Exoten in der City

Früher trieben sich Ethnologen in entlegenen Gebieten herum und untersuchten die exotischen Gebräuche dort lebender Stämme. Mittlerweile aber gibt es weitaus mehr Ethnologen als Stämme, und auch Indigene aus den hintersten Winkeln des Amazonasgebiets legen den Federschmuck nur noch an, weil das die Globalisierungskritiker erfreut und es auf dem Facebook-Profilfoto cool aussieht. Die Ethnologen wären eine aussterbende Spezies, wenn sie sich nicht vor einigen Jahrzehnten dazu durchgerungen hätten, ihre Forschungsmethoden auf Gruppen in modernen Gesellschaften anzuwenden. Es stellte sich heraus, dass, je nach Betrachtungsweise, es entweder gar keine richtigen Exoten gibt oder wir alle Exoten sind. Stammtischtrinker aus Bottrop entwickeln am Ballermann jedenfalls ebenso komplexe und bizarre Rituale wie die Stämme in Papua-Neuguinea.

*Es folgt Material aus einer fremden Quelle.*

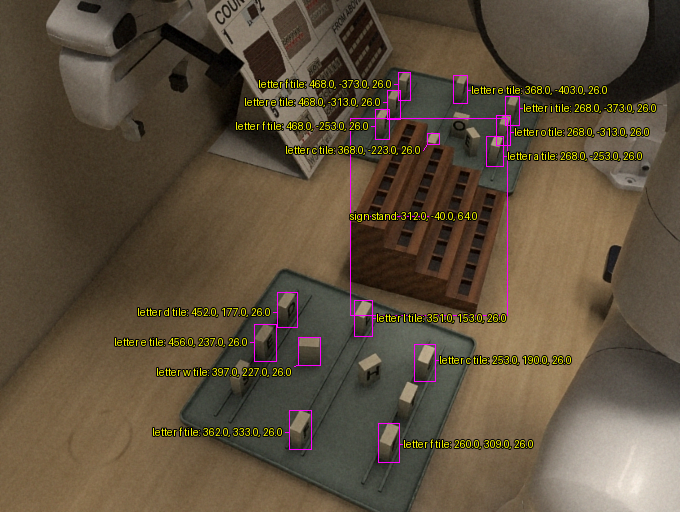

Eine geheimnisumwitterte Gruppe aber blieb von der Forschung ausgespart: der Stamm der Finanzdienstleister. Erst die Krise weckte das Interesse, und nun widmet sich der Ethnologe Joris Luyendijk für die britische Tageszeitung Guardian der Feldforschung in der Londoner City. Er enthüllt eine komplexe Stammeshierarchie, die zum Teil durch subtile, den Außenstehenden unverständliche Kennzeichen und Rituale zum Ausdruck gebracht wird, aber auch ein unterschiedliches Auftreten gegenüber Fremden erfordert. So behält der Anwalt beim Mittagessen sein nicht extravagantes Jackett an, auch wenn nur Stammesangehörige zugegen sind. Der Welt will der Anwalt durch immer korrekte Bekleidung die Botschaft vermitteln: »Ich bin seriös. Und nein, meine Gebühren sind nicht überhöht, das siehst du an meinem nicht allzu teuren Jackett.« Anders der Banker. Er kleidet sich extravagant, darf auch mal die Ärmel hochkrempeln, fährt teure Autos und führt ein trophy girl mit sich. Die Botschaft: »Das kannst du auch alles haben, wenn du mir dein Geld anvertraust.« Die Indigenen haben wenig Kontakt zu Fremden, die schon als Feinde betrachtet wurden, bevor sie im Stammesgebiet zu campen begannen. Man lebt jedoch exogam, zum Zweck der Kopulation begibt sich der Banker in die Außenwelt. Nur dort findet er trophy girls. Vielleicht geht es auch gar nicht so sehr um die Kopulation, denn wie der von den Stammesangehörigen selbst benutzte Begriff andeutet, will man vor allem den Bankern und auch den Fremden vorführen, was man sich leisten kann. Über den Brautpreis wird geschwiegen, doch berichtet ein ehemaliges trophy girl, dass das Paarungsritual mit einer Begutachtung der Accessoires des Bankers beginnt und die Damen bereits anhand der Manschettenknöpfe beurteilen können, ob sich die Liaison auszahlen wird. Woraus wir schließen können, dass es in der wundersamen Welt der Finanzdienstleistungen wenigstens eine Gruppe von Menschen gibt, die über soliden Geschäftssinn verfügt.